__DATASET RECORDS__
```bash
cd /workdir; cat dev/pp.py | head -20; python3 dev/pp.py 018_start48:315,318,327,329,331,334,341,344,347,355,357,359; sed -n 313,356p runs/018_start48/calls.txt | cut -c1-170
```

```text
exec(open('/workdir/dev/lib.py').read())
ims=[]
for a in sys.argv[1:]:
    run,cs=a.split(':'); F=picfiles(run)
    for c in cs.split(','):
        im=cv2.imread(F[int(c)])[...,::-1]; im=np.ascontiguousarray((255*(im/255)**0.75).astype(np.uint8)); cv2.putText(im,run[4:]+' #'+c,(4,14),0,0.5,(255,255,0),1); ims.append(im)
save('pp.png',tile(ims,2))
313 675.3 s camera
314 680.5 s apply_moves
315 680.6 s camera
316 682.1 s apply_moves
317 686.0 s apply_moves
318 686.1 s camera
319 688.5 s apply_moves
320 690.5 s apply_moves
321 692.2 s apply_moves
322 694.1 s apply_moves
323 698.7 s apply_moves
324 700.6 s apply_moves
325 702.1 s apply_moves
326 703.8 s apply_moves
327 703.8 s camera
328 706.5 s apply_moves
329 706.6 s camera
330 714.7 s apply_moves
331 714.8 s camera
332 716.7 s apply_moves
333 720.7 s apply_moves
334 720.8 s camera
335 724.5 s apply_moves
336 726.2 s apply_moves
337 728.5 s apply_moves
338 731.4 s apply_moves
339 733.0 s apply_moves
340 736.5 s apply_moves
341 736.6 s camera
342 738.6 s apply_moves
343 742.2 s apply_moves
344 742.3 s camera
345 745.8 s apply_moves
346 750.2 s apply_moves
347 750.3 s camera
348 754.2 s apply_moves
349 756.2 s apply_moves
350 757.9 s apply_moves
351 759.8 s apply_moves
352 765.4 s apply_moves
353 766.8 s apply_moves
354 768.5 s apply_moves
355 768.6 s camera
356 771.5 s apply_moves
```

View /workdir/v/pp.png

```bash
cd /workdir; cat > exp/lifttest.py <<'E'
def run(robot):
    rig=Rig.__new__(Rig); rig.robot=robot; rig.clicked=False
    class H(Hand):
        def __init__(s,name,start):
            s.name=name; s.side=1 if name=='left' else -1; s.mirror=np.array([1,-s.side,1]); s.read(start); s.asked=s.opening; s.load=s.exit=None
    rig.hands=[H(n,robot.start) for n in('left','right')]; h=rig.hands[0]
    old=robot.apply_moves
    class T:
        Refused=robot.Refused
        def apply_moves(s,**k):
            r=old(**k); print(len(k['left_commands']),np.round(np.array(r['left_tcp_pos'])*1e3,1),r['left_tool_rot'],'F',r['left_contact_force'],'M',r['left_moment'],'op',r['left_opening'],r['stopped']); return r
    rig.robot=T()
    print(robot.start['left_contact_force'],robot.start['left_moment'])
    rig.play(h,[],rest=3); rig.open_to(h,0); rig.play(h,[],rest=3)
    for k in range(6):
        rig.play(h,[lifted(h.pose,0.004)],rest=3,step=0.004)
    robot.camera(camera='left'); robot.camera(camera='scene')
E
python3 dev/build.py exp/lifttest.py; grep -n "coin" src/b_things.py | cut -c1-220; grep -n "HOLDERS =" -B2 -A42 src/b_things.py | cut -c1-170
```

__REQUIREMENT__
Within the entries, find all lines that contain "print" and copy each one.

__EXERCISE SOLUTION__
            r=old(**k); print(len(k['left_commands']),np.round(np.array(r['left_tcp_pos'])*1e3,1),r['left_tool_rot'],'F',r['left_contact_force'],'M',r['left_moment'],'op',r['left_opening'],r['stopped']); return r
    print(robot.start['left_contact_force'],robot.start['left_moment'])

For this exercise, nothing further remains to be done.